Com Serra e Haddad, PSDB e PT reeditam duelo nacional em São Paulo

SÃO PAULO, 7 Out (Reuters) - O tucano José Serra e o petista Fernando Haddad farão o segundo turno da eleição municipal em São Paulo e usaram suas primeiras declarações após a primeira rodada de votação para ressaltar seus principais aliados, o governador paulista Geraldo Alckmin e a presidente Dilma Rousseff.

Candidato do PSDB à prefeitura de São Paulo, José Serra, abraça menino após registrar seu voto. 07/10/2012 REUTERS/Paulo Whitaker

Com a apuração praticamente encerrada, Serra venceu o primeiro turno com 30,8 por cento dos votos válidos, enquanto Haddad teve 29 por cento, segundo dados da Justiça Eleitoral.

Primeiro a falar após a confirmação de um segundo turno entre PT e PSDB, partidos que protagonizam o principal antagonismo na político no Brasil nas últimas duas décadas e que repetem esse cenário na capital paulista, Haddad agradeceu Dilma e o ex-presidente Luiz Inácio Lula da Silva, principal fiador de sua candidatura.

“É evidente que há algumas lideranças que eu preciso agradecer muito particularmente. Eu recebi dois telefonemas que me emocionaram, da presidenta Dilma e do presidente Lula”, disse ele em entrevista coletiva, em que também fez um gesto aos adversários derrotados neste domingo e deu o tom do discurso a nova fase da campanha.

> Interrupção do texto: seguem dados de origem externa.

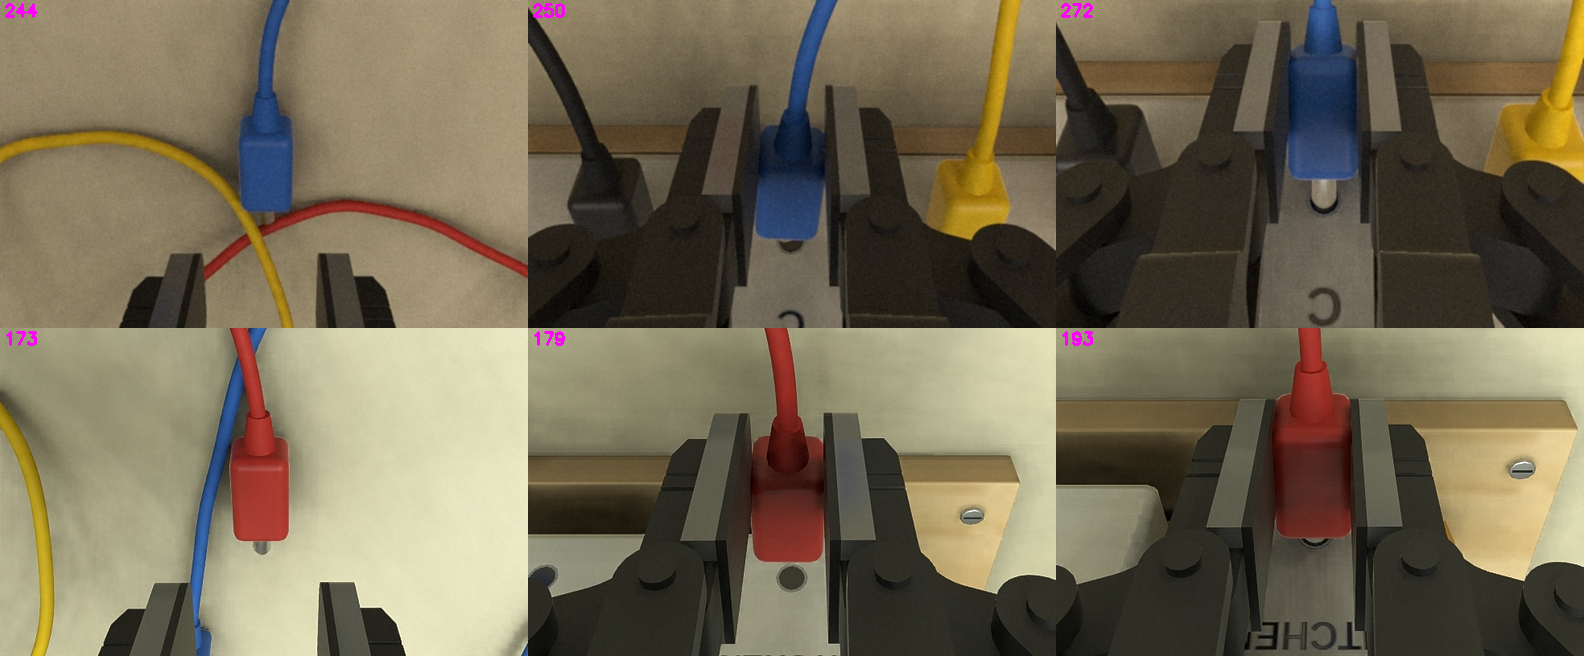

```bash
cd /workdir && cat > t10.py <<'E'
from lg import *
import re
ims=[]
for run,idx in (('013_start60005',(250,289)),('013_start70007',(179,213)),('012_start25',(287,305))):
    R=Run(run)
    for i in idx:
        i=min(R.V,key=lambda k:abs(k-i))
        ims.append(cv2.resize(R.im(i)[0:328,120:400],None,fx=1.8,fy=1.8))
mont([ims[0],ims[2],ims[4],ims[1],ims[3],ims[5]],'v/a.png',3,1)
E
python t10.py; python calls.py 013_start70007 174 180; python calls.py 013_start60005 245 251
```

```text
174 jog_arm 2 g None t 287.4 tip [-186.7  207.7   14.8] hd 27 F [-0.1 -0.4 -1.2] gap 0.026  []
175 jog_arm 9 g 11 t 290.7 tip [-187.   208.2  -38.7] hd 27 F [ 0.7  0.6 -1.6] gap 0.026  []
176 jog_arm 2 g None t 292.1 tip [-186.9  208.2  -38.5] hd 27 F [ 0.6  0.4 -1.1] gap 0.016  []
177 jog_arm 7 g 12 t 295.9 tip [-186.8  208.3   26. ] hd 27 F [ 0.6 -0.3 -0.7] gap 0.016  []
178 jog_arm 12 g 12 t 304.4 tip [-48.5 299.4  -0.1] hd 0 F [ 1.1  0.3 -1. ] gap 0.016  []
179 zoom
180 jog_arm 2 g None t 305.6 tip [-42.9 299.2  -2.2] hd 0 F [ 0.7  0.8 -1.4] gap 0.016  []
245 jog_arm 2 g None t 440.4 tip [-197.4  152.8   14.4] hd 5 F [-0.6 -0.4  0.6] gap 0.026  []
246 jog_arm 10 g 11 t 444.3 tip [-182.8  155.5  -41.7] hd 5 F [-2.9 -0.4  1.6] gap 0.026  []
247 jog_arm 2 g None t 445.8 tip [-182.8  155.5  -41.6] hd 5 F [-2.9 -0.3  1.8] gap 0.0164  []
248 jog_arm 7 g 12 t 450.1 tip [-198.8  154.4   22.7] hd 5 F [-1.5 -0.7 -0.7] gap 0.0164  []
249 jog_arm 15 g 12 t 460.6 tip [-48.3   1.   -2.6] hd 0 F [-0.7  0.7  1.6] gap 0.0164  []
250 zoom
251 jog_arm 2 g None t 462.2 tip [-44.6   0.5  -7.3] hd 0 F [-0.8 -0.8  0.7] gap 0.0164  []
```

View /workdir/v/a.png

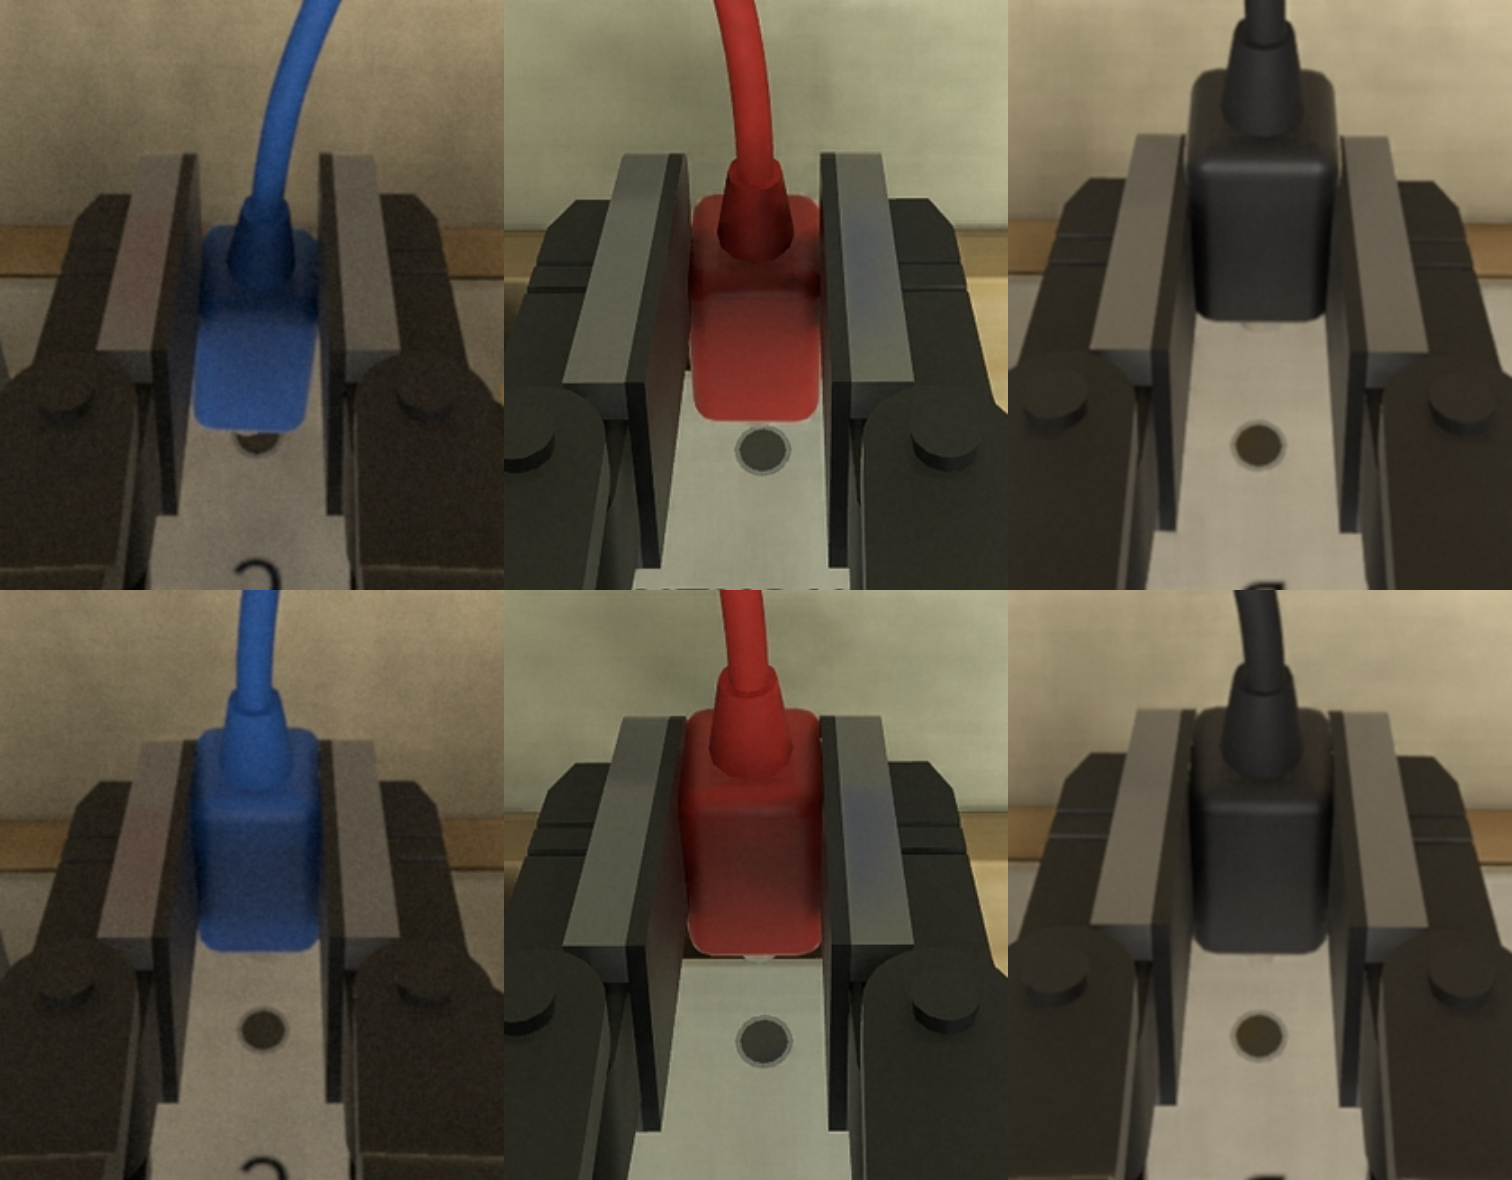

“Entendo que há um clima na cidade de São Paulo, que foi representada pelas candidaturas todas, e que é um sentimento comum em muitas das candidaturas de que a cidade vive um mudança importante no próximo período.”

Haddad, que disputa sua primeira eleição, teve em Lula o principal fiador de sua candidatura. Lula inclusive liderou as costuras dentro do PT para que seu ex-ministro da Educação saísse candidato.

Já Serra ressaltou a aliança entre as administrações municipal e estadual, elogiando Alckmin, e também usando a oportunidade para sinalizar que deve continuar a atacar a candidatura do PT por conta do julgamento do chamado mensalão no Supremo Tribunal Federal (STF).

“Quero reiterar que para mim a ação política é revestida de valores... Isso é muito importante”, disse o tucano. “Valores, que é uma coisa que no Brasil ameaçou sair de moda e que felizmente com o nosso STF esta voltando à moda. São os valores.”

Serra, que antes da escolha dos candidatos chegou a descartar disputar a prefeitura, tenta voltar ao comando da cidade que já governou entre 2005 e 2006, apesar do alto índice de rejeição mostrado pelas pesquisas.

Derrotado depois de liderar até poucos dias atrás e chegar empatado com os dois principais adversários na véspera da eleição, Celso Russomanno, do PRB, sigla que integra a base aliada do governo Dilma, se esforçou para passar uma visão otimista do resultado.

“A gente fecha essa eleição acrescentando à democracia brasileira... Nós fizemos mais de 1,3 milhão de votos, é uma votação muito importante para quem tinha tão pouco tempo de TV”, disse ele a jornalistas.

Gabriel Chalita, do PMDB, partido do vice-presidente Michel Temer, ficou com 13,6 por cento até este momento da apuração.

Todas as simulações de segundo turno entre o tucano e o petista já realizadas por institutos de pesquisas indicam vitória de Haddad contra Serra, mas por uma margem estreita.